A workplace should be a place where people want to be. Cognizant chose a location in Spitalfields to be close to clients. “It’s right at the edge of Shoreditch,” Tonks says, referring to a hip neighborhood that attracts creatives. “And we’ve got easy access across the city, with the Elizabeth line. It was really important to get the best commute for people that we could.”

People sit individually or in small groups at enclosed booths.
The design provides a variety of settings for different work styles, from open public areas to private, soundproof booths. These café tables present a happy medium.
Photo: Ed Reeve

Working with a London-based team of designers, the company conceived a three-floor headquarters created, Tonks says, to support talent attraction and retention. This meant incorporating the best strategies for individual and collaborative working: Soundproof pods replicate the focused intimacy of working from home, and tables sized for paired conversation anchor small meeting rooms. “Just to be able to close the door and be in your own space, rather than an open space, is really beneficial,” she says. “People still need to find the quiet time they need.” But they also want community. Circulation paths create possibilities for intentional coincidences via open labs and communication visibility.

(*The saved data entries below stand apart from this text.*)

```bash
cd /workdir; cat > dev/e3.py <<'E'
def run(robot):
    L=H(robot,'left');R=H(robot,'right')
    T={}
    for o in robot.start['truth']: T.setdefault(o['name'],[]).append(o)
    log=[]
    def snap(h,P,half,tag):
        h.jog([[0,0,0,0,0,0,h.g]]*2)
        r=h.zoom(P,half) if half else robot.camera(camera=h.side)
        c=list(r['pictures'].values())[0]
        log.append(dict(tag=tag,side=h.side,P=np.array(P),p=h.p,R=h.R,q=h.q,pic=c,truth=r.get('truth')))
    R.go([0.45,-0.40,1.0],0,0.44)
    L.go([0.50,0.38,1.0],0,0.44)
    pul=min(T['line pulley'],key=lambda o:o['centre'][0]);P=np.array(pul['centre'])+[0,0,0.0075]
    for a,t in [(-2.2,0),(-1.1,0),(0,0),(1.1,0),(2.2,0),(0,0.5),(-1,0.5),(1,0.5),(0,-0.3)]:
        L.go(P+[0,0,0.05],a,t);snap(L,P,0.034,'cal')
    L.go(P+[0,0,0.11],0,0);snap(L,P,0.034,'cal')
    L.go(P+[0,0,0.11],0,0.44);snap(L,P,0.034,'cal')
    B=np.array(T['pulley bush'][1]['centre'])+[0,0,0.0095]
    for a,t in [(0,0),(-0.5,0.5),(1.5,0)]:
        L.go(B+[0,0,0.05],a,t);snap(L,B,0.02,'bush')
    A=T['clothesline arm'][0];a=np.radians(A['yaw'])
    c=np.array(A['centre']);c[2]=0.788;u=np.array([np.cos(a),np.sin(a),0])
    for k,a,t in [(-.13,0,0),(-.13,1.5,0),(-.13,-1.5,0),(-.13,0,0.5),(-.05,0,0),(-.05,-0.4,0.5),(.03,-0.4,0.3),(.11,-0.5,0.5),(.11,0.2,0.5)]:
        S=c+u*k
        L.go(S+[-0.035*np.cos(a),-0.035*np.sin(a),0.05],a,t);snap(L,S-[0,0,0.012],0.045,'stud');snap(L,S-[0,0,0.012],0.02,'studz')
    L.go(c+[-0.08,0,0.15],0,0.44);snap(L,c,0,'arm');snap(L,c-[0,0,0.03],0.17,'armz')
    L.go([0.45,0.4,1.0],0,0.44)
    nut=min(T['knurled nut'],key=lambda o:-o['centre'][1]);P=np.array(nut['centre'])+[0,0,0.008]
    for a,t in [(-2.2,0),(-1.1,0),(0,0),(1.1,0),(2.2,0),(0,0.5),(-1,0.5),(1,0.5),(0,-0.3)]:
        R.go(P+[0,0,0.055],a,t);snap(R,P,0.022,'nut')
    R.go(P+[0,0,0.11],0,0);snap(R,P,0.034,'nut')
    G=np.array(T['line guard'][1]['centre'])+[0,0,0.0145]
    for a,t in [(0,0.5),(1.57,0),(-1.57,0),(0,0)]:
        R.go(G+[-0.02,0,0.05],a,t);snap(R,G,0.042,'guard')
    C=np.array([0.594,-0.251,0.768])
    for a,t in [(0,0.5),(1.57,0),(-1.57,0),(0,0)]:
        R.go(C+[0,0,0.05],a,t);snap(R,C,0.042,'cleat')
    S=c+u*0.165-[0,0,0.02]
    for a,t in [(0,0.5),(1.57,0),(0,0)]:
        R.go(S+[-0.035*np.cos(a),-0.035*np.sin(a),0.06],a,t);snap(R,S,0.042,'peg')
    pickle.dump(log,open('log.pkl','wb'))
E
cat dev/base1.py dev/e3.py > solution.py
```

Larger meeting spaces, with adjoining and flexible desking and lockers, can be booked in advance, and their whiteboards can be rolled into storage. “It was intentional to not allocate spaces to any of the business units or teams, but to make them as usable as possible for everybody,” she says. Teams can book rooms for an entire day, and even the boardroom is uniquely flexible: It can turn into a workshop with a flip of its bespoke table.

The project was built to BREEAM Outstanding and WELL Platinum standards. “That was particularly important to recent grads and other early-career recruits,” Tonks says. “It was important to practice what we preach on that front and invest in the right sort of space.”

One strategy involved furnishings. The design team piloted new furniture in Cognizant’s previous location in Paddington, incorporating workers’ feedback via QR code. The most successful new pieces were then mixed with existing furnishings from the various offices, resulting in an environmentally friendly 40% reuse rate and ensuring the new workplace felt both familiar and fresh.

But the new headquarters’ most successful feature might just be its most public. On the fifth floor, a flexible event space allows Cognizant to transition from renting venues to hosting in-house. “It’s off the charts in terms of utilization,” Tonks says. “To be able to bring people, whether they’re clients or industry colleagues, into our space to showcase our way of working makes a world of difference.”

The best workspace, then, isn’t just an office in the right part of town. It’s a place you want to show off and share.